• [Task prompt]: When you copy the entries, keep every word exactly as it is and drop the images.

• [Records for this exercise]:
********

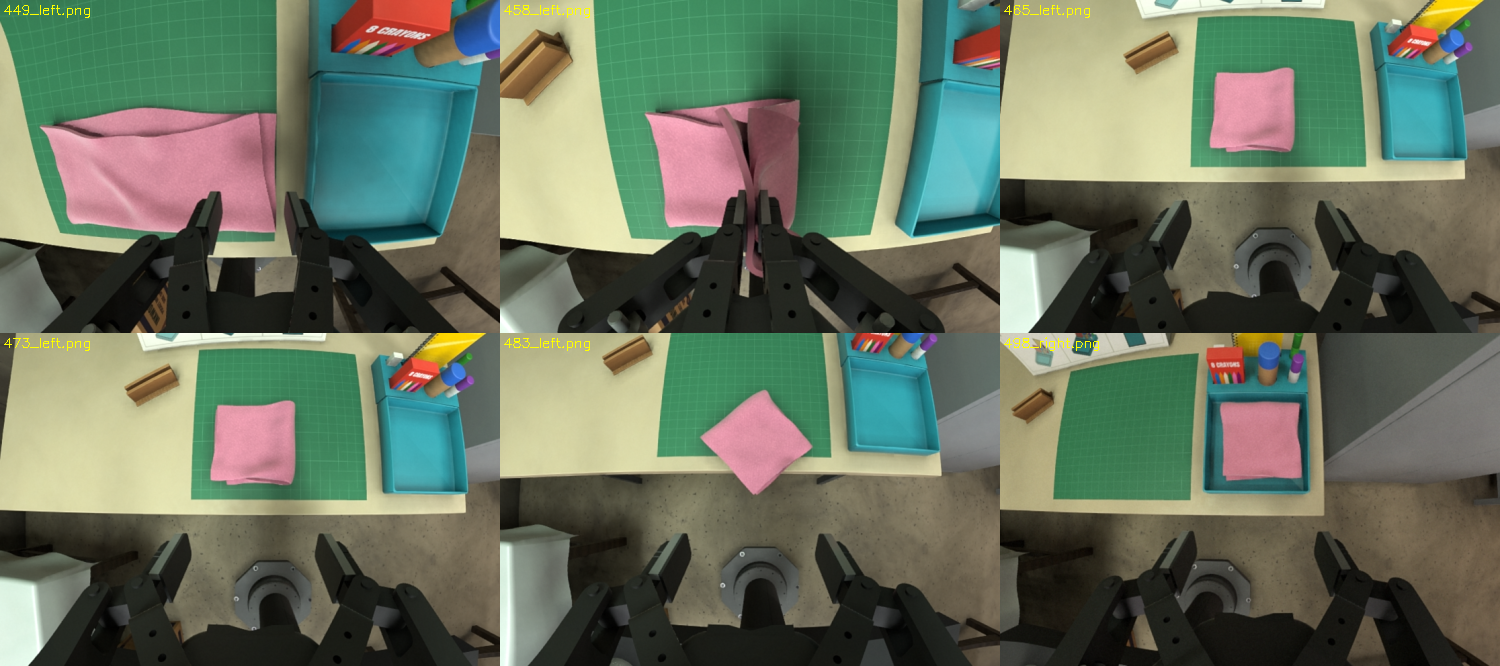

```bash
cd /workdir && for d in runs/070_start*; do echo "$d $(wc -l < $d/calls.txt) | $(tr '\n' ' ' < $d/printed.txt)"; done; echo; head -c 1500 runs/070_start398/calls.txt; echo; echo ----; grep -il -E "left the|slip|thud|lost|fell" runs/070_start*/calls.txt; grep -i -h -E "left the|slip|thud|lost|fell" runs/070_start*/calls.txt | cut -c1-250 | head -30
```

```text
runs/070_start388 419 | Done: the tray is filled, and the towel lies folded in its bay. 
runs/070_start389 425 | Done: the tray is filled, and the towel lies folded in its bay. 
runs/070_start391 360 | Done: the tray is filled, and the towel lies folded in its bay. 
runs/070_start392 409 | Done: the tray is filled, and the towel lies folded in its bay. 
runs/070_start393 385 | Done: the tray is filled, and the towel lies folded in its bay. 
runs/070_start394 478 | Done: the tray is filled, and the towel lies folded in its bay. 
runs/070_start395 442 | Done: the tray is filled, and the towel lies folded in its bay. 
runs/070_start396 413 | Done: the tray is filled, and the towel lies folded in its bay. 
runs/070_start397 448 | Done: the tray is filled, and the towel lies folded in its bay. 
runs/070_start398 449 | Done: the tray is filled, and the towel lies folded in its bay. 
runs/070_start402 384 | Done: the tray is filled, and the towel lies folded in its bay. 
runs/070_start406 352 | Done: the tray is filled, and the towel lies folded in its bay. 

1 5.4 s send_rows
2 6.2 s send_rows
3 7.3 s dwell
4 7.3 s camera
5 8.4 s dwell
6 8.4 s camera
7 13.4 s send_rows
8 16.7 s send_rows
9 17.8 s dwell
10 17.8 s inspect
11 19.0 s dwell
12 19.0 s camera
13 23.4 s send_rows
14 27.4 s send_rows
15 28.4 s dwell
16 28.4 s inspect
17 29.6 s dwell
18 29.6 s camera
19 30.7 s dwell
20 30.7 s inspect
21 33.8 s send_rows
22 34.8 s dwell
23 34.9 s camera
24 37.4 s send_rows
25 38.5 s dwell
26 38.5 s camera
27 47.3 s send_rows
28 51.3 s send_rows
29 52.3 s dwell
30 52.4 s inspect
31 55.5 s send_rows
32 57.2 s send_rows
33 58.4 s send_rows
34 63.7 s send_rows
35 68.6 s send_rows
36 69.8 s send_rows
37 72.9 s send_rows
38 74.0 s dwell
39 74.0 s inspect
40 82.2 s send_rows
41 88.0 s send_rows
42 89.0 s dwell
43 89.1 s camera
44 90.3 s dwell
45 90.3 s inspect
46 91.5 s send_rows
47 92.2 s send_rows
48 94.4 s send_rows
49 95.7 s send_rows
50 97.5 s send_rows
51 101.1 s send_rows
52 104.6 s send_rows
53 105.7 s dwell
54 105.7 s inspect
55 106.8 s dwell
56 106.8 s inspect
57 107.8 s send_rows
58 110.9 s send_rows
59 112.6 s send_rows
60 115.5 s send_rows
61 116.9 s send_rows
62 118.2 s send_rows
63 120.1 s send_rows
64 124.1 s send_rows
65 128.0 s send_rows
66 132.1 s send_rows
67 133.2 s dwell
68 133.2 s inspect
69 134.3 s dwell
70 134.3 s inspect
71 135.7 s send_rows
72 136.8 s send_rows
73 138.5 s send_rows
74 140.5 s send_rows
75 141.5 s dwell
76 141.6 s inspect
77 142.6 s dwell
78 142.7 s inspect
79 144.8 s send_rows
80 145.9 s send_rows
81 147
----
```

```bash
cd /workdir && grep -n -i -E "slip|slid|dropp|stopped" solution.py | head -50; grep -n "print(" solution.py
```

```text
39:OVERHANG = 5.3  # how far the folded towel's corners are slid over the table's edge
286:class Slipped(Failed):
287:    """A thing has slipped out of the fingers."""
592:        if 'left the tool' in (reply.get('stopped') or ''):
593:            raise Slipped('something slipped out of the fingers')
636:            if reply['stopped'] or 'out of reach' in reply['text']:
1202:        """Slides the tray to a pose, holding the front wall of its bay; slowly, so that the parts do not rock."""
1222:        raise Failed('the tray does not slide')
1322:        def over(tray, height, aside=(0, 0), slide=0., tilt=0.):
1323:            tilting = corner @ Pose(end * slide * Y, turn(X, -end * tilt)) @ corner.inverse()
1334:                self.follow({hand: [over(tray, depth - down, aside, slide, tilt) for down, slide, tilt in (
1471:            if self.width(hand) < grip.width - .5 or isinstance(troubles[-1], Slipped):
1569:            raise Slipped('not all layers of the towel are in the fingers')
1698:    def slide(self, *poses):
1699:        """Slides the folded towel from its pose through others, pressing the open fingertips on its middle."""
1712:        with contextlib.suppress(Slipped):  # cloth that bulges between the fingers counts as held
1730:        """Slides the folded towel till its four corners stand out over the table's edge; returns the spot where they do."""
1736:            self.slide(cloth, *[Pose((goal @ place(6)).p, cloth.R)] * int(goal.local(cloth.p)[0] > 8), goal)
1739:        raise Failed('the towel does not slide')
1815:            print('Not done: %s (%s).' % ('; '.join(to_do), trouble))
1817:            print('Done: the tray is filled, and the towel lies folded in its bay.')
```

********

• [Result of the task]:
```bash
cd /workdir && for d in runs/070_start*; do echo "$d $(wc -l < $d/calls.txt) | $(tr '\n' ' ' < $d/printed.txt)"; done; echo; head -c 1500 runs/070_start398/calls.txt; echo; echo ----; grep -il -E "left the|slip|thud|lost|fell" runs/070_start*/calls.txt; grep -i -h -E "left the|slip|thud|lost|fell" runs/070_start*/calls.txt | cut -c1-250 | head -30
```

```text
runs/070_start388 419 | Done: the tray is filled, and the towel lies folded in its bay. 
runs/070_start389 425 | Done: the tray is filled, and the towel lies folded in its bay. 
runs/070_start391 360 | Done: the tray is filled, and the towel lies folded in its bay. 
runs/070_start392 409 | Done: the tray is filled, and the towel lies folded in its bay. 
runs/070_start393 385 | Done: the tray is filled, and the towel lies folded in its bay. 
runs/070_start394 478 | Done: the tray is filled, and the towel lies folded in its bay. 
runs/070_start395 442 | Done: the tray is filled, and the towel lies folded in its bay. 
runs/070_start396 413 | Done: the tray is filled, and the towel lies folded in its bay. 
runs/070_start397 448 | Done: the tray is filled, and the towel lies folded in its bay. 
runs/070_start398 449 | Done: the tray is filled, and the towel lies folded in its bay. 
runs/070_start402 384 | Done: the tray is filled, and the towel lies folded in its bay. 
runs/070_start406 352 | Done: the tray is filled, and the towel lies folded in its bay. 

1 5.4 s send_rows
2 6.2 s send_rows
3 7.3 s dwell
4 7.3 s camera
5 8.4 s dwell
6 8.4 s camera
7 13.4 s send_rows
8 16.7 s send_rows
9 17.8 s dwell
10 17.8 s inspect
11 19.0 s dwell
12 19.0 s camera
13 23.4 s send_rows
14 27.4 s send_rows
15 28.4 s dwell
16 28.4 s inspect
17 29.6 s dwell
18 29.6 s camera
19 30.7 s dwell
20 30.7 s inspect
21 33.8 s send_rows
22 34.8 s dwell
23 34.9 s camera
24 37.4 s send_rows
25 38.5 s dwell
26 38.5 s camera
27 47.3 s send_rows
28 51.3 s send_rows
29 52.3 s dwell
30 52.4 s inspect
31 55.5 s send_rows
32 57.2 s send_rows
33 58.4 s send_rows
34 63.7 s send_rows
35 68.6 s send_rows
36 69.8 s send_rows
37 72.9 s send_rows
38 74.0 s dwell
39 74.0 s inspect
40 82.2 s send_rows
41 88.0 s send_rows
42 89.0 s dwell
43 89.1 s camera
44 90.3 s dwell
45 90.3 s inspect
46 91.5 s send_rows
47 92.2 s send_rows
48 94.4 s send_rows
49 95.7 s send_rows
50 97.5 s send_rows
51 101.1 s send_rows
52 104.6 s send_rows
53 105.7 s dwell
54 105.7 s inspect
55 106.8 s dwell
56 106.8 s inspect
57 107.8 s send_rows
58 110.9 s send_rows
59 112.6 s send_rows
60 115.5 s send_rows
61 116.9 s send_rows
62 118.2 s send_rows
63 120.1 s send_rows
64 124.1 s send_rows
65 128.0 s send_rows
66 132.1 s send_rows
67 133.2 s dwell
68 133.2 s inspect
69 134.3 s dwell
70 134.3 s inspect
71 135.7 s send_rows
72 136.8 s send_rows
73 138.5 s send_rows
74 140.5 s send_rows
75 141.5 s dwell
76 141.6 s inspect
77 142.6 s dwell
78 142.7 s inspect
79 144.8 s send_rows
80 145.9 s send_rows
81 147
----
```

```bash
cd /workdir && grep -n -i -E "slip|slid|dropp|stopped" solution.py | head -50; grep -n "print(" solution.py
```

```text
39:OVERHANG = 5.3  # how far the folded towel's corners are slid over the table's edge
286:class Slipped(Failed):
287:    """A thing has slipped out of the fingers."""
592:        if 'left the tool' in (reply.get('stopped') or ''):
593:            raise Slipped('something slipped out of the fingers')
636:            if reply['stopped'] or 'out of reach' in reply['text']:
1202:        """Slides the tray to a pose, holding the front wall of its bay; slowly, so that the parts do not rock."""
1222:        raise Failed('the tray does not slide')
1322:        def over(tray, height, aside=(0, 0), slide=0., tilt=0.):
1323:            tilting = corner @ Pose(end * slide * Y, turn(X, -end * tilt)) @ corner.inverse()
1334:                self.follow({hand: [over(tray, depth - down, aside, slide, tilt) for down, slide, tilt in (
1471:            if self.width(hand) < grip.width - .5 or isinstance(troubles[-1], Slipped):
1569:            raise Slipped('not all layers of the towel are in the fingers')
1698:    def slide(self, *poses):
1699:        """Slides the folded towel from its pose through others, pressing the open fingertips on its middle."""
1712:        with contextlib.suppress(Slipped):  # cloth that bulges between the fingers counts as held
1730:        """Slides the folded towel till its four corners stand out over the table's edge; returns the spot where they do."""
1736:            self.slide(cloth, *[Pose((goal @ place(6)).p, cloth.R)] * int(goal.local(cloth.p)[0] > 8), goal)
1739:        raise Failed('the towel does not slide')
1815:            print('Not done: %s (%s).' % ('; '.join(to_do), trouble))
1817:            print('Done: the tray is filled, and the towel lies folded in its bay.')
```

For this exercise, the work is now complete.